Ele esfrega nos tornozelos. Ela chora, grita. O Homem que estava escondido sai do
esconderijo.
O HOMEM – Mas, o que é isso? Deixa essa menina em paz.
UM GAROTO – O que? Não se meta.
O garoto atira-lhe uma pedra. O Homem desmaia. A luz se concentra em seu rosto. O resto
do cenário cai na escuridão. Longa pausa. Por fim, o homem desperta. A cena se ilumina. O
cenário é o mesmo, mas parece como se várias dezenas de anos houvesse passado desde o
momento que ele desmaiou. O arbusto se transformou numa árvore. Entra A Velha vestida um
pouco como a garota (com as mesmas cores, com o mesmo corte de vestido), se bem que com
bastante diferenças. A Velha dirige-se para a árvore. Ela toca na árvore e a examina com ternura.
Olha todos os lados com angústia. Repara na presença do homem.

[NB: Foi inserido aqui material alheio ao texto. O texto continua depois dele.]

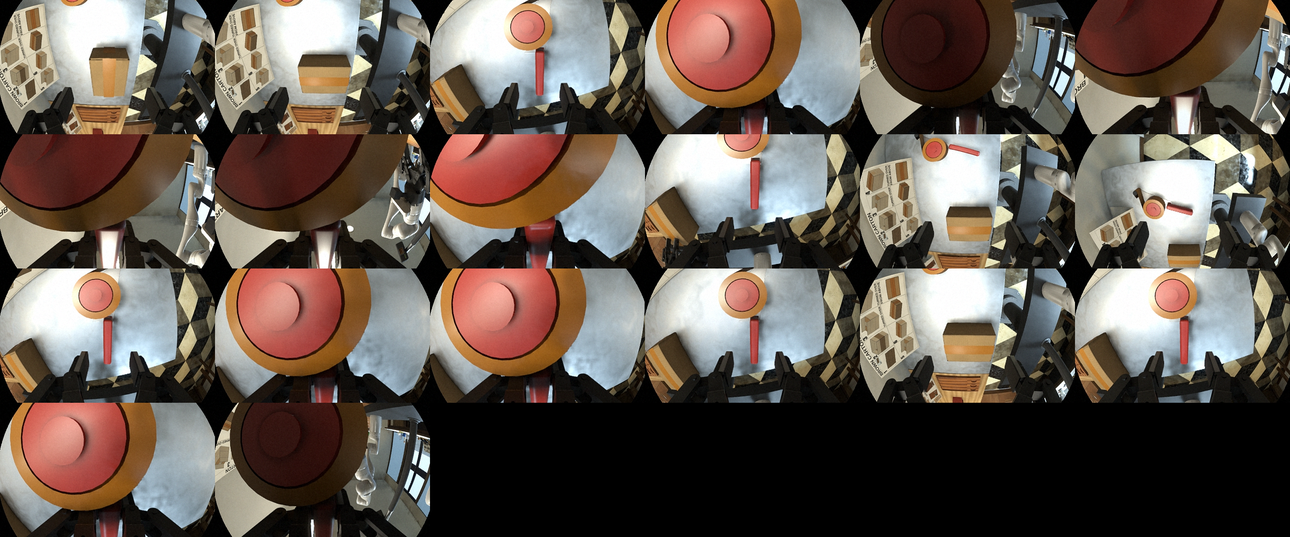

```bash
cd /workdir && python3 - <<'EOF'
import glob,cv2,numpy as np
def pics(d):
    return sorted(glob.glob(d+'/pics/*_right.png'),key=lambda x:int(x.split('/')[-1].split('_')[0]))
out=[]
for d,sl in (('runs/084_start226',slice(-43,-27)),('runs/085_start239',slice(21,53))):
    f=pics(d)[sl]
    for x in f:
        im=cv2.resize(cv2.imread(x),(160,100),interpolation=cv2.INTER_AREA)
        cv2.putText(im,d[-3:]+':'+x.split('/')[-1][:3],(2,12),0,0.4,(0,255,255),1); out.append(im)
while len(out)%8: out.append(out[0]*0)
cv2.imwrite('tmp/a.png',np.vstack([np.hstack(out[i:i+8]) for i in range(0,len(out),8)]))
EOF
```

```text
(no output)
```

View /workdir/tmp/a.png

A VELHA – O senhor podia me fazer um favor?
O HOMEM – Pode dizer.
A VELHA – Me amarre nesta árvore.
O HOMEM – Mas...
A VELHA – Pelo amor de Deus.
O HOMEM – É um jogo?
A VELHA – Por favor me amarre. (O Homem a amarra.) Mais forte. Aperte com mais força.
O HOMEM – Assim eu machuco a senhora.
A VELHA – Não, não, com mais força ainda.
O HOMEM – Assim?
A VELHA – O senhor podia tirar o sapato do meu pé direito? ( O Homem tira.)
O HOMEM – A senhora tem uma corrente com sete trevos.
A VELHA – O senhor gosta?
O HOMEM – É estranho!
A VELHA – Eu vou lhe pedir uma coisa... por favor não me diga não... Olhe, atrás daquelas
plantas, tem umas urtigas, o senhor podia arrancar umas pra mim. ( O Homem arranca as urtigas.)
Por favor, agora o senhor podia esfregar as urtigas no meu pé.
O HOMEM – A senhora vai sofrer deste jeito.
A VELHA – Por favor.
O HOMEM – (Esfregando.) Mas... a senhora está chorando.
A VELHA – Não, não, o senhor pode continuar.
O HOMEM – Mas, a senhora está chorando mesmo.
A VELHA – ( Muito lentamente e sem gemer.) Estou chorando porque há sessenta anos... um
garoto... toda vez que eu olhava para ele, era como se um saxofone em chamas passeasse por
todo o meu corpo... me amarrou nesta mesma árvore... e... (CORTINA)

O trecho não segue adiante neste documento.